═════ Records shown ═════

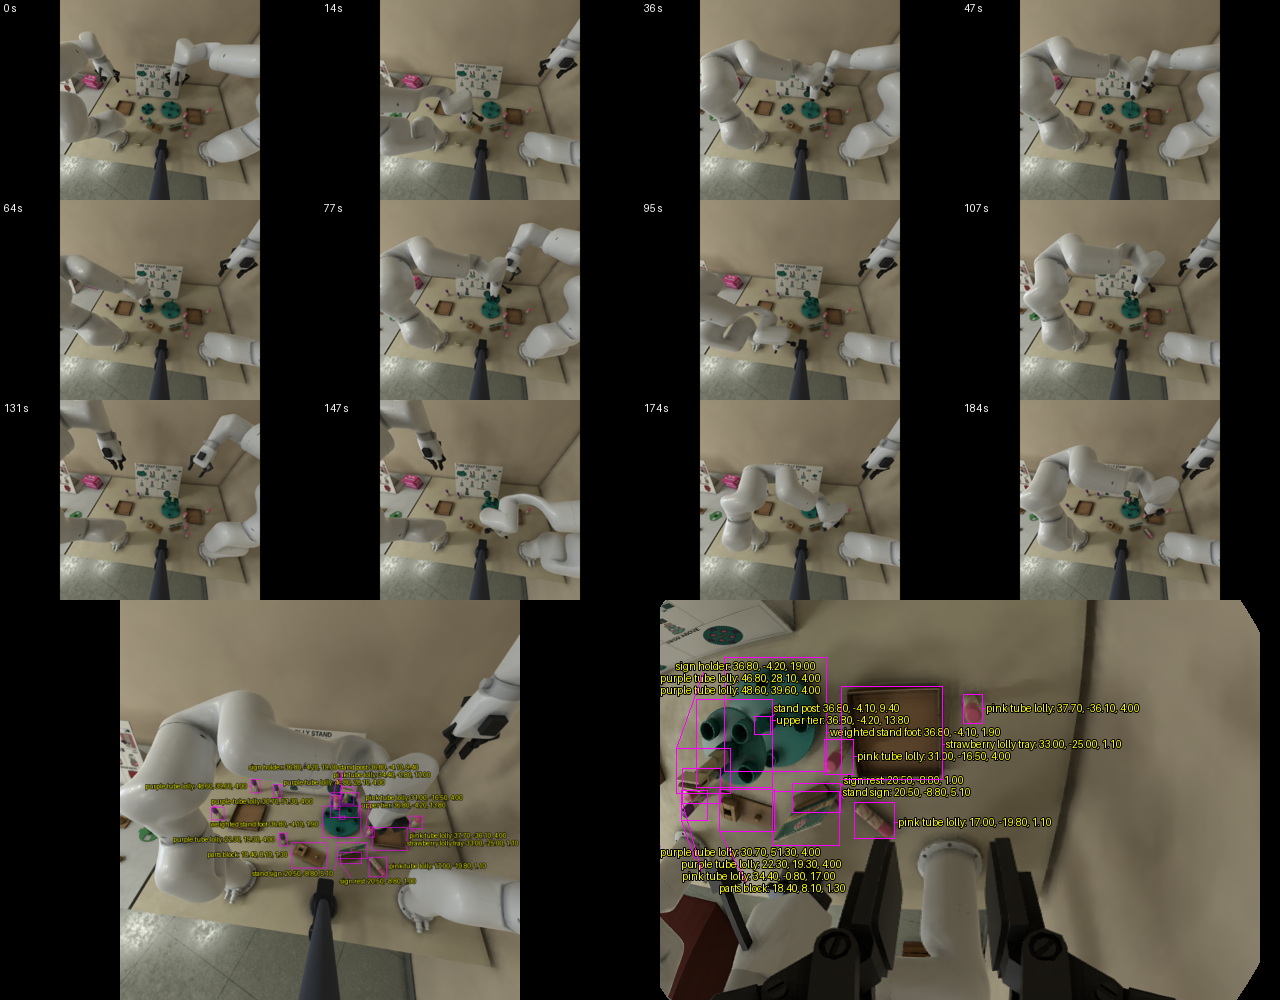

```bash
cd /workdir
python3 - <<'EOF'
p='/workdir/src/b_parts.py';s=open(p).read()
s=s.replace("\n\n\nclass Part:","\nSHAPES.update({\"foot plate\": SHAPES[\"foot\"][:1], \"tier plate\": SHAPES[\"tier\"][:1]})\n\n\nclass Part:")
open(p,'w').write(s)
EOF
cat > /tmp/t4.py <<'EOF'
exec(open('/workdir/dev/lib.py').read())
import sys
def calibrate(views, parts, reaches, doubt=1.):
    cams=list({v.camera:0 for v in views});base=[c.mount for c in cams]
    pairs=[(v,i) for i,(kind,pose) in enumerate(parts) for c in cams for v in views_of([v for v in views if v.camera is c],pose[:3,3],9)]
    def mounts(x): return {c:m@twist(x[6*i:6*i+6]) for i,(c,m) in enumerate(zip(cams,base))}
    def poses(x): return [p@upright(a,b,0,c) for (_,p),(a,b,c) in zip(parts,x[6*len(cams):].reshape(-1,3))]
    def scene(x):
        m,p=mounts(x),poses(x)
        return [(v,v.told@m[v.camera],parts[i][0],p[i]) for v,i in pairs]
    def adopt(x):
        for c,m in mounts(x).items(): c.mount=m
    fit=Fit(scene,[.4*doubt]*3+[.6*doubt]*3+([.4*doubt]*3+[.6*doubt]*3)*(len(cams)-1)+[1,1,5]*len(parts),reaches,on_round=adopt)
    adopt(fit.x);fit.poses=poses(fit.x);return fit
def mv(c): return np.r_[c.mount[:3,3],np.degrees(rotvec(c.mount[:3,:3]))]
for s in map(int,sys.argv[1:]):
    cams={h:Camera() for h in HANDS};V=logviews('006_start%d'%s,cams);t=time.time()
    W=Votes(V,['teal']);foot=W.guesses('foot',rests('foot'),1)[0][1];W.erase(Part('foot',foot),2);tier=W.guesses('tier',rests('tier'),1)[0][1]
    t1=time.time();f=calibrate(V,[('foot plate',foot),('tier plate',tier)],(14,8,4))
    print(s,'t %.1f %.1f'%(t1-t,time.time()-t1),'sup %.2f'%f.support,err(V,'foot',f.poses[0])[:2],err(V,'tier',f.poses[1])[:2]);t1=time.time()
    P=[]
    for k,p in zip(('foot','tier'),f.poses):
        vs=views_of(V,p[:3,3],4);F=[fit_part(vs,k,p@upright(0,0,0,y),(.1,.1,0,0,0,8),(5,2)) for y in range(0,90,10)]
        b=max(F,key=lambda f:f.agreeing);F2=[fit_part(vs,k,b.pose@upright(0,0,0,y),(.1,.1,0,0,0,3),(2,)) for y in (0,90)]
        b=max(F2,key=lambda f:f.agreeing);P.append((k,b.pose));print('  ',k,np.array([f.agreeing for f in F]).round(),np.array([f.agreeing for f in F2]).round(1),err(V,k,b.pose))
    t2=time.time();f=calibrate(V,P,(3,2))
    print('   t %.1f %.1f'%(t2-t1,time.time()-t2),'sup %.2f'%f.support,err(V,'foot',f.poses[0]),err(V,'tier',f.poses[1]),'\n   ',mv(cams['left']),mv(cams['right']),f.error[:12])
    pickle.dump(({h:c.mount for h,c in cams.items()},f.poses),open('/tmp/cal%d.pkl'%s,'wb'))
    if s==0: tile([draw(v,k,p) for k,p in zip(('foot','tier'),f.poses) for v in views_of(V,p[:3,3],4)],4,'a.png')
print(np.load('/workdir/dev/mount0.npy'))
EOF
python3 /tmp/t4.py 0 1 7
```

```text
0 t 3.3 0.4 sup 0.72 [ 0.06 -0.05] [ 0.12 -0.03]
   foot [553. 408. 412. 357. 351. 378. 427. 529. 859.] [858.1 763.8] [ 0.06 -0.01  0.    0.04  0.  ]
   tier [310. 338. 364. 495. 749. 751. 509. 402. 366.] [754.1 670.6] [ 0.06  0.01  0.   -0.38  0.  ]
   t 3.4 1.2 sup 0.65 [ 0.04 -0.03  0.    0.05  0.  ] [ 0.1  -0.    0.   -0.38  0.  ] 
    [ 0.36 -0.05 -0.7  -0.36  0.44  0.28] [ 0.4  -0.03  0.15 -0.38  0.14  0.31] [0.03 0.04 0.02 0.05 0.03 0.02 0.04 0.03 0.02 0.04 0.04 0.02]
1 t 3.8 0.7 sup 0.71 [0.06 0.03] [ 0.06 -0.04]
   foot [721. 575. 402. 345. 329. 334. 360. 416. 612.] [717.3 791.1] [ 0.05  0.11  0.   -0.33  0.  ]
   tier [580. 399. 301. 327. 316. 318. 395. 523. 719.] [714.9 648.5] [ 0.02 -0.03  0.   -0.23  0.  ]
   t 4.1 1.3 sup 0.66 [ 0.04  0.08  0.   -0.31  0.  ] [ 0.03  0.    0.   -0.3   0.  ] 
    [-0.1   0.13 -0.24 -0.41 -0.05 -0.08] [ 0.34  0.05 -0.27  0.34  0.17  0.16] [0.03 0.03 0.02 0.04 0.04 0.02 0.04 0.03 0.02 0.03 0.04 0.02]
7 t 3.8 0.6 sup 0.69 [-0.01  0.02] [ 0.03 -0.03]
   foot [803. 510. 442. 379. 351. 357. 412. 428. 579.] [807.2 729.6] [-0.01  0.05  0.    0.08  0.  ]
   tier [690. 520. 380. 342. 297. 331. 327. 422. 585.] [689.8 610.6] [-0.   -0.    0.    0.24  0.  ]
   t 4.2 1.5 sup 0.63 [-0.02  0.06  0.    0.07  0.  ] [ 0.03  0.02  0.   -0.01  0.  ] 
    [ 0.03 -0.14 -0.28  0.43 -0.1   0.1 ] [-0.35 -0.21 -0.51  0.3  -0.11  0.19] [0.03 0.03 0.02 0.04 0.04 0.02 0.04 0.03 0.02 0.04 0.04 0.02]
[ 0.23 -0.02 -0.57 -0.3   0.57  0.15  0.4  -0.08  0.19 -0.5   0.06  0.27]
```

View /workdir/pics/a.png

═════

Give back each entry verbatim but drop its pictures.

```bash
cd /workdir
python3 - <<'EOF'
p='/workdir/src/b_parts.py';s=open(p).read()
s=s.replace("\n\n\nclass Part:","\nSHAPES.update({\"foot plate\": SHAPES[\"foot\"][:1], \"tier plate\": SHAPES[\"tier\"][:1]})\n\n\nclass Part:")
open(p,'w').write(s)
EOF
cat > /tmp/t4.py <<'EOF'
exec(open('/workdir/dev/lib.py').read())
import sys
def calibrate(views, parts, reaches, doubt=1.):
    cams=list({v.camera:0 for v in views});base=[c.mount for c in cams]
    pairs=[(v,i) for i,(kind,pose) in enumerate(parts) for c in cams for v in views_of([v for v in views if v.camera is c],pose[:3,3],9)]
    def mounts(x): return {c:m@twist(x[6*i:6*i+6]) for i,(c,m) in enumerate(zip(cams,base))}
    def poses(x): return [p@upright(a,b,0,c) for (_,p),(a,b,c) in zip(parts,x[6*len(cams):].reshape(-1,3))]
    def scene(x):
        m,p=mounts(x),poses(x)
        return [(v,v.told@m[v.camera],parts[i][0],p[i]) for v,i in pairs]
    def adopt(x):
        for c,m in mounts(x).items(): c.mount=m
    fit=Fit(scene,[.4*doubt]*3+[.6*doubt]*3+([.4*doubt]*3+[.6*doubt]*3)*(len(cams)-1)+[1,1,5]*len(parts),reaches,on_round=adopt)
    adopt(fit.x);fit.poses=poses(fit.x);return fit
def mv(c): return np.r_[c.mount[:3,3],np.degrees(rotvec(c.mount[:3,:3]))]
for s in map(int,sys.argv[1:]):
    cams={h:Camera() for h in HANDS};V=logviews('006_start%d'%s,cams);t=time.time()
    W=Votes(V,['teal']);foot=W.guesses('foot',rests('foot'),1)[0][1];W.erase(Part('foot',foot),2);tier=W.guesses('tier',rests('tier'),1)[0][1]
    t1=time.time();f=calibrate(V,[('foot plate',foot),('tier plate',tier)],(14,8,4))
    print(s,'t %.1f %.1f'%(t1-t,time.time()-t1),'sup %.2f'%f.support,err(V,'foot',f.poses[0])[:2],err(V,'tier',f.poses[1])[:2]);t1=time.time()
    P=[]
    for k,p in zip(('foot','tier'),f.poses):
        vs=views_of(V,p[:3,3],4);F=[fit_part(vs,k,p@upright(0,0,0,y),(.1,.1,0,0,0,8),(5,2)) for y in range(0,90,10)]
        b=max(F,key=lambda f:f.agreeing);F2=[fit_part(vs,k,b.pose@upright(0,0,0,y),(.1,.1,0,0,0,3),(2,)) for y in (0,90)]
        b=max(F2,key=lambda f:f.agreeing);P.append((k,b.pose));print('  ',k,np.array([f.agreeing for f in F]).round(),np.array([f.agreeing for f in F2]).round(1),err(V,k,b.pose))
    t2=time.time();f=calibrate(V,P,(3,2))
    print('   t %.1f %.1f'%(t2-t1,time.time()-t2),'sup %.2f'%f.support,err(V,'foot',f.poses[0]),err(V,'tier',f.poses[1]),'\n   ',mv(cams['left']),mv(cams['right']),f.error[:12])
    pickle.dump(({h:c.mount for h,c in cams.items()},f.poses),open('/tmp/cal%d.pkl'%s,'wb'))
    if s==0: tile([draw(v,k,p) for k,p in zip(('foot','tier'),f.poses) for v in views_of(V,p[:3,3],4)],4,'a.png')
print(np.load('/workdir/dev/mount0.npy'))
EOF
python3 /tmp/t4.py 0 1 7
```

```text
0 t 3.3 0.4 sup 0.72 [ 0.06 -0.05] [ 0.12 -0.03]
   foot [553. 408. 412. 357. 351. 378. 427. 529. 859.] [858.1 763.8] [ 0.06 -0.01  0.    0.04  0.  ]
   tier [310. 338. 364. 495. 749. 751. 509. 402. 366.] [754.1 670.6] [ 0.06  0.01  0.   -0.38  0.  ]
   t 3.4 1.2 sup 0.65 [ 0.04 -0.03  0.    0.05  0.  ] [ 0.1  -0.    0.   -0.38  0.  ] 
    [ 0.36 -0.05 -0.7  -0.36  0.44  0.28] [ 0.4  -0.03  0.15 -0.38  0.14  0.31] [0.03 0.04 0.02 0.05 0.03 0.02 0.04 0.03 0.02 0.04 0.04 0.02]
1 t 3.8 0.7 sup 0.71 [0.06 0.03] [ 0.06 -0.04]
   foot [721. 575. 402. 345. 329. 334. 360. 416. 612.] [717.3 791.1] [ 0.05  0.11  0.   -0.33  0.  ]
   tier [580. 399. 301. 327. 316. 318. 395. 523. 719.] [714.9 648.5] [ 0.02 -0.03  0.   -0.23  0.  ]
   t 4.1 1.3 sup 0.66 [ 0.04  0.08  0.   -0.31  0.  ] [ 0.03  0.    0.   -0.3   0.  ] 
    [-0.1   0.13 -0.24 -0.41 -0.05 -0.08] [ 0.34  0.05 -0.27  0.34  0.17  0.16] [0.03 0.03 0.02 0.04 0.04 0.02 0.04 0.03 0.02 0.03 0.04 0.02]
7 t 3.8 0.6 sup 0.69 [-0.01  0.02] [ 0.03 -0.03]
   foot [803. 510. 442. 379. 351. 357. 412. 428. 579.] [807.2 729.6] [-0.01  0.05  0.    0.08  0.  ]
   tier [690. 520. 380. 342. 297. 331. 327. 422. 585.] [689.8 610.6] [-0.   -0.    0.    0.24  0.  ]
   t 4.2 1.5 sup 0.63 [-0.02  0.06  0.    0.07  0.  ] [ 0.03  0.02  0.   -0.01  0.  ] 
    [ 0.03 -0.14 -0.28  0.43 -0.1   0.1 ] [-0.35 -0.21 -0.51  0.3  -0.11  0.19] [0.03 0.03 0.02 0.04 0.04 0.02 0.04 0.03 0.02 0.04 0.04 0.02]
[ 0.23 -0.02 -0.57 -0.3   0.57  0.15  0.4  -0.08  0.19 -0.5   0.06  0.27]
```

View /workdir/pics/a.png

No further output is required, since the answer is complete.